Today was our monthly potluck at work. Our department manager is retiring after 32 years so along with the usual fare, there was also scheduled to be a roast or at least a time for everyone to share stories about him. I've known F.C. for most of my life. It wasn't until I got older that I actually knew him. Before then he was just one of a handful of guys that all worked together and were in the stories that my dad told when he got home.
This was only the second retirement celebration I've been to in the last 11 years since my dad died. The first time was for another guy that while he wasn't one of the "inner circle", I'd heard his name for years. At that celebration, I just felt anger that my dad would never have the opportunity to retire. This time was different.
Normally I would not have said anything. Instead, I would have just said what I was going to say in an email to him which would have been much easier. For some reason, I needed to say something out loud from my whole family. I started off by saying that I felt like I've known him and his wife (who was also there) for all my life. I started off really well but then the sorrow hit and I happened to glance at his wife and I failed the battle for composure miserably.

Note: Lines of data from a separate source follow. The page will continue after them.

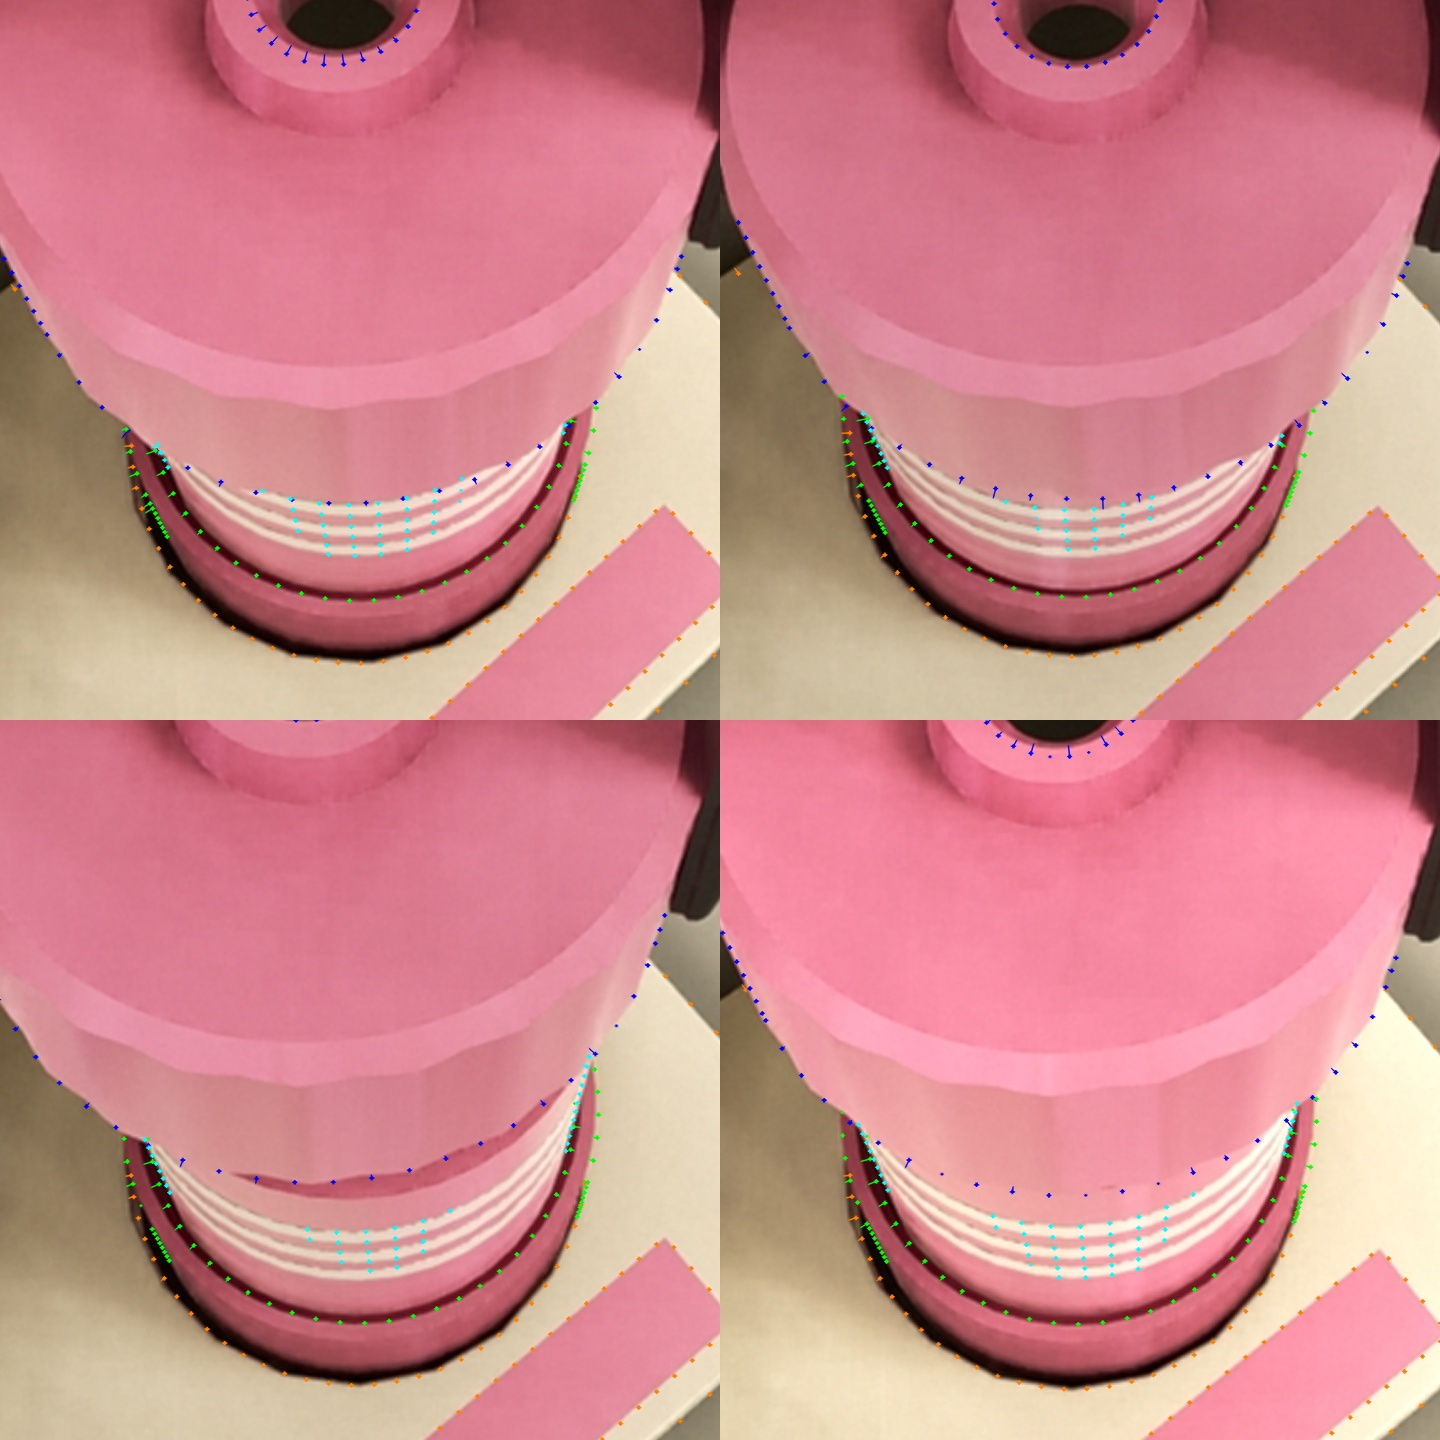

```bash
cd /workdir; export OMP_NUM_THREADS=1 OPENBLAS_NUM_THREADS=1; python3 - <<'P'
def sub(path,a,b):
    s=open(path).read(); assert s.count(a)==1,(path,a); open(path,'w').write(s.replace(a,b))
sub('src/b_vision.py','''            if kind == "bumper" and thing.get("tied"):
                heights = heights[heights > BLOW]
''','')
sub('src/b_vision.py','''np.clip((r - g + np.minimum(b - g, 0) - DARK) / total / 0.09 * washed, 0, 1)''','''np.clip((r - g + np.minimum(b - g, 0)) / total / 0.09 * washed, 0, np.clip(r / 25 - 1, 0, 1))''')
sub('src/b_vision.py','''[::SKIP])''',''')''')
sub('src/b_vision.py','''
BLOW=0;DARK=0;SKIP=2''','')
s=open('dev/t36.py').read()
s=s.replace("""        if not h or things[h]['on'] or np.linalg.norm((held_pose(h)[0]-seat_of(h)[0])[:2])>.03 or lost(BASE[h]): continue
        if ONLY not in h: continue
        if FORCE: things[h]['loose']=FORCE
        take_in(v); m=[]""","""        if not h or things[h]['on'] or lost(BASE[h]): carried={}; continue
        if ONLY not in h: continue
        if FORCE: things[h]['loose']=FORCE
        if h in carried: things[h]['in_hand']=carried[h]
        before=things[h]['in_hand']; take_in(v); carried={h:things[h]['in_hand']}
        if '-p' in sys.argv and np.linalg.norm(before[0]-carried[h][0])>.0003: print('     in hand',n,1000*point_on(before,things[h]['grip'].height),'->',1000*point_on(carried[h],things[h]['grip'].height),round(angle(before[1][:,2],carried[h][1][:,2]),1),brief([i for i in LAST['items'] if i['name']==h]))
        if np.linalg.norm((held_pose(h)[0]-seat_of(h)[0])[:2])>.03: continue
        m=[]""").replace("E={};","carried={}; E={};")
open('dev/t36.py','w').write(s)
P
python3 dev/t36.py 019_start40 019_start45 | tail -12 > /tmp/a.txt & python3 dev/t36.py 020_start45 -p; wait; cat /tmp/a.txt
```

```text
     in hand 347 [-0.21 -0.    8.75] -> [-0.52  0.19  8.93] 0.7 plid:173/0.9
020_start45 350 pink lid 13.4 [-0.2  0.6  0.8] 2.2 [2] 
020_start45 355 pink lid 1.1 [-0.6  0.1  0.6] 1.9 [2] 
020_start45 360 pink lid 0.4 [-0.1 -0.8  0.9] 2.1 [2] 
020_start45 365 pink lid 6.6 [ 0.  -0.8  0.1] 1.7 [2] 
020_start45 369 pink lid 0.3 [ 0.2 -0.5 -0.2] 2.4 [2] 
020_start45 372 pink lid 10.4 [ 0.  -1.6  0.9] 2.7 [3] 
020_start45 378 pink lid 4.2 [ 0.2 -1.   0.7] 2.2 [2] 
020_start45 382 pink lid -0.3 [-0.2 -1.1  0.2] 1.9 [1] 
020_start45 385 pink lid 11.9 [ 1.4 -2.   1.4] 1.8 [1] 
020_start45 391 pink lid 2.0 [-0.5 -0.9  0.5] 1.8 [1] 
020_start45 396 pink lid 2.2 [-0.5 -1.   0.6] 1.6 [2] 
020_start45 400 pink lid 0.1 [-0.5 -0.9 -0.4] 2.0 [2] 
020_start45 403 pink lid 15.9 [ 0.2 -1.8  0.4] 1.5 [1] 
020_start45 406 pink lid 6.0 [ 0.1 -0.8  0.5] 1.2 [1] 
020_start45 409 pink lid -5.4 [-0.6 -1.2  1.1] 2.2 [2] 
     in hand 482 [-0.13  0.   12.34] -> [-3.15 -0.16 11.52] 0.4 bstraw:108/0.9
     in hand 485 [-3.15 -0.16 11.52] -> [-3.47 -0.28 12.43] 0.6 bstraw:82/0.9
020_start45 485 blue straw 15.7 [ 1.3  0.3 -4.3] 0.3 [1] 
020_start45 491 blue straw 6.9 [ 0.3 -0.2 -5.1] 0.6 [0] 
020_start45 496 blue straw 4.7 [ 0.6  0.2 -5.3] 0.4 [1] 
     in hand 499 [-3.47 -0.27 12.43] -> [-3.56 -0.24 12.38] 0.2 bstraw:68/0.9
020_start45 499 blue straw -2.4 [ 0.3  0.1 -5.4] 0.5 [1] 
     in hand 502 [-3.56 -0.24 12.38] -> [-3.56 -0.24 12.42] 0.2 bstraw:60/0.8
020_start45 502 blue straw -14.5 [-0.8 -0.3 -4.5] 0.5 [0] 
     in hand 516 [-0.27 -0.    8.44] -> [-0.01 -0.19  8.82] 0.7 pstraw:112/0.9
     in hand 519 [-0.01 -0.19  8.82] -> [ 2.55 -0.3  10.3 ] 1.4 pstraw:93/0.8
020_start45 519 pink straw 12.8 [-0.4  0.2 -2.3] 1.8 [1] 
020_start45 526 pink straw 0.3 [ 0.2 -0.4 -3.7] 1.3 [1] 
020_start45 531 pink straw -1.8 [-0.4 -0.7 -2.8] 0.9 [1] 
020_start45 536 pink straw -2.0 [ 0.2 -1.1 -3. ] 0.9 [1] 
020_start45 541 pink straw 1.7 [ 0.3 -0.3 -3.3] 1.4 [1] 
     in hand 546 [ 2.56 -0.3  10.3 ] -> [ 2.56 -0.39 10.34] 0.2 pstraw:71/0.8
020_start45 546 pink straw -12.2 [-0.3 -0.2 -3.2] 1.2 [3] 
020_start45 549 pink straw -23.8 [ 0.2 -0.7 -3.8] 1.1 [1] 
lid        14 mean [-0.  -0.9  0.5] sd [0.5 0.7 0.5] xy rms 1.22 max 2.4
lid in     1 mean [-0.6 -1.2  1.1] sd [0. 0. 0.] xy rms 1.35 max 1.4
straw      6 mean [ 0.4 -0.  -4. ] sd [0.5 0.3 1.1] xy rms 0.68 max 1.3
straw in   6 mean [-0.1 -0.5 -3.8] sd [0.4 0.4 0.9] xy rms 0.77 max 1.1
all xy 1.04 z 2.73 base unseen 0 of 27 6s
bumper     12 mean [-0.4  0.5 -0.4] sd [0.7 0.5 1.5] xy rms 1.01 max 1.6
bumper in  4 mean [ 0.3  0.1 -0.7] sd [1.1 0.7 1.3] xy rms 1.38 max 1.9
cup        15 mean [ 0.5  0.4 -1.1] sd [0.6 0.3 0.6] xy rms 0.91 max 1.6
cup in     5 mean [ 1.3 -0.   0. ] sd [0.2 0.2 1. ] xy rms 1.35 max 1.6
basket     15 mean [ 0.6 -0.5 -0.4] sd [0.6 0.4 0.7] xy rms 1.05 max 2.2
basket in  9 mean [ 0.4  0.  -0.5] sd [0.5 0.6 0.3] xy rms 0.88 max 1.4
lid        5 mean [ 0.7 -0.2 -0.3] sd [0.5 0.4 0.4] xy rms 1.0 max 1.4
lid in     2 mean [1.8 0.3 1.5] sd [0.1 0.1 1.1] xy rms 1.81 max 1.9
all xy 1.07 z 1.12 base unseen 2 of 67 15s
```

I did finally squeak out that I speak for all of my family when I say that we *insert maiden name here* all wish him well. I hope he picked up the implication that I was speaking for my parents too.
Normal everyday conversation about my parents is relatively easy but at more meaningful times like this, it feels emotionally and physically like it all happened yesterday. It's not even 7:00 and I feel like I could go to bed for the night. So much for staying up for Grey's Anatomy's season premiere tonight.
3 comments:
Murf, good for you (for speaking on behalf of your family)!
Gosh, not only a sweetie but a softie as well. What happened to the calloused take no prisoners with her humor Murf that I used to know?
Ed - She's still here. Don't forget, I'm a Gemini.